Mt. Pleasant Cemetery is especially pleasant in the quiet of the morning of a snow day.
(February 6, 2017)
January 6, 2023
With much better light than in the late afternoon of 1/5/23 (above), I watched the eagle pair hard at work building their nest. They were doing so off and on.
One of the birds (the male, I assume), flies off, picks off a branch, circles a few times (for effect?) and brings the stick to the nest. The spouse (the female?) puts the stick into the exactly right spot.
January 16, 2023
I already thought that the eagle nest would turn out to be a non-event. But then one eagle showed up on the later afternoon of a gorgeous January 16. I ran out to the cemetery with my camera and took pictures in the slowly waning evening light.
The German word for cemetery is Friedhof - yard of peace.
The one eagle did not do anything but majestically sit high on the aerie tree. Some photos taken from a distance show the size of the tree. (Would someone please comment on my idea that it is a cottonwood, possibly a black cottonwood, Populus trichocarpa.)



A red-tailed hawk flew by, too.
January 19, 2023
Apparently, the eagles are at the cemetery off and on. One of them was sitting in a tree near the aerie at about 10:45 a.m. Two hours later it was gone.
February 9, 2023
Since the last entry, I saw one of the eagles near the nest on occasion. Tonight was the first time I saw both of them at the nest.
February 20, 2023
We had seen one or both eagles a few times. But of course we don't monitor the aerie tree constantly. Today, as I was leaving the house for a walk, an eagle flew by with a screaming gull in hot pursuit. I grabbed my camera and found both eagles near the nest. They were definitely watching me carefully as I was taking my photos. The birds did not stay long.
The above two photos show the two eagles. I think that the first one is probably the female. She looks bigger in the top photo under February 20.
On my walk I also saw a cute little merlin.
February 21, 2023
I saw one of the eagles fly to the nest in the evening, grabbed the camera and went out. Both eagles were at the tree. One, likely the male, flew down on a small branch, grabbed it with his talons and thus breaking it off, made a few rounds on wing and then passed the twig onto the female. Is this part of the pair's bonding ritual? A little declaration of love 💕?
For the female's and male's roles in nest building (and more) see, e.g., "The Sibley Guide to Bird Life and Behavior" (p. 219; first edition 2001).

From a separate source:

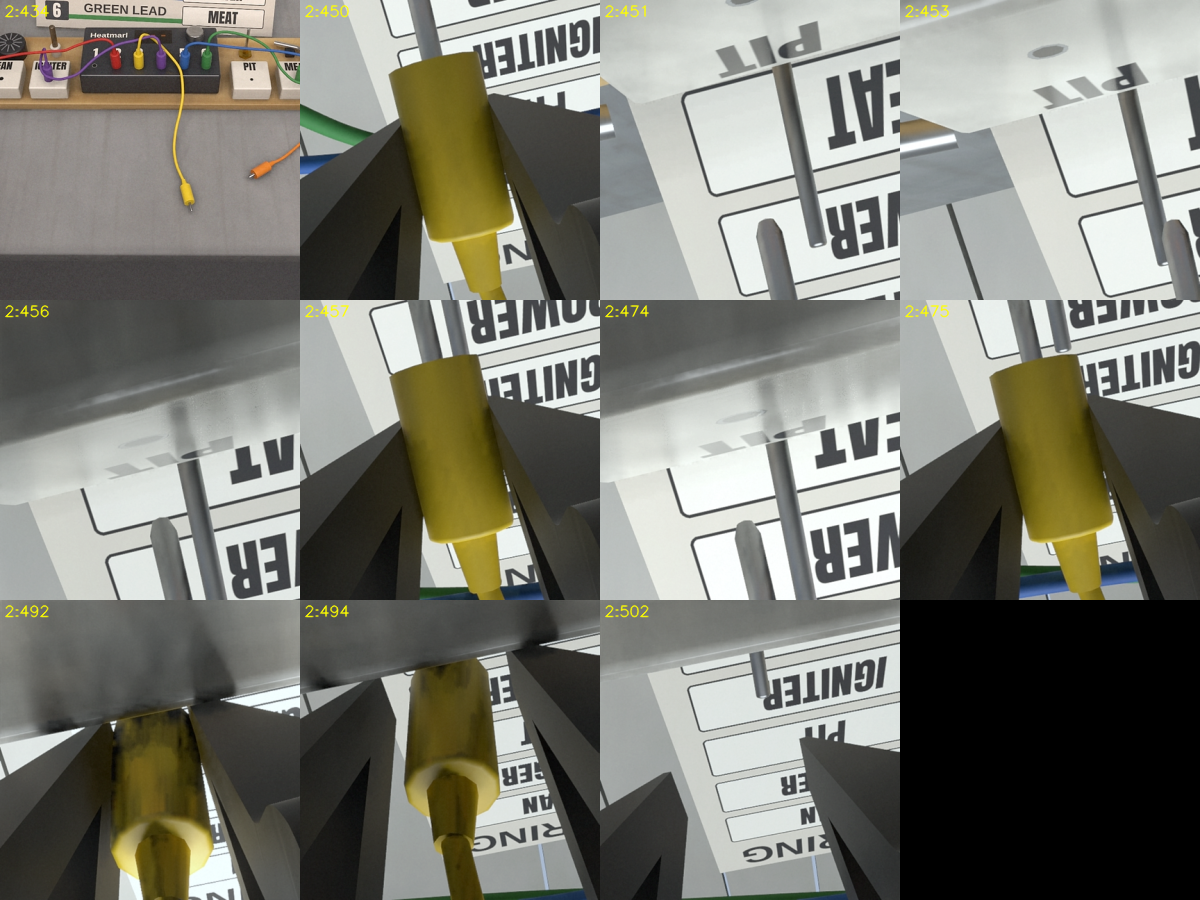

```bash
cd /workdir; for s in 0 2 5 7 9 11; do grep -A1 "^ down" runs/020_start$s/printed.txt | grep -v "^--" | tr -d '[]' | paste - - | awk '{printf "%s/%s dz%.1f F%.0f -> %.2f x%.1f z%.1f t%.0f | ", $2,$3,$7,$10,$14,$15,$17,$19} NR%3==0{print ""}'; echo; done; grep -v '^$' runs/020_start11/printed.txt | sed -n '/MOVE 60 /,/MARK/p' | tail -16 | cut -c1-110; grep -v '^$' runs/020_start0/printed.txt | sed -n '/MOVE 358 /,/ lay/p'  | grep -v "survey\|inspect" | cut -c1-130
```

I don't know if the birds stayed for the night. But on
February 22-25, 2023
February 22, around 9:30 a.m. they were back. Just before 6 p.m. one eagle flew by and another seemed to fly out of the nest and away.
They have been around at least some time every day.
February 28, 2023
I saw an eagle circle above our hill around 1 p.m. and quickly checked the nest: somebody home! We can see the nest from the back of our house.
In the evening, I again saw an eagle in the air above our area. Shortly after, both eagles were back at the nest. They briefly vocalized.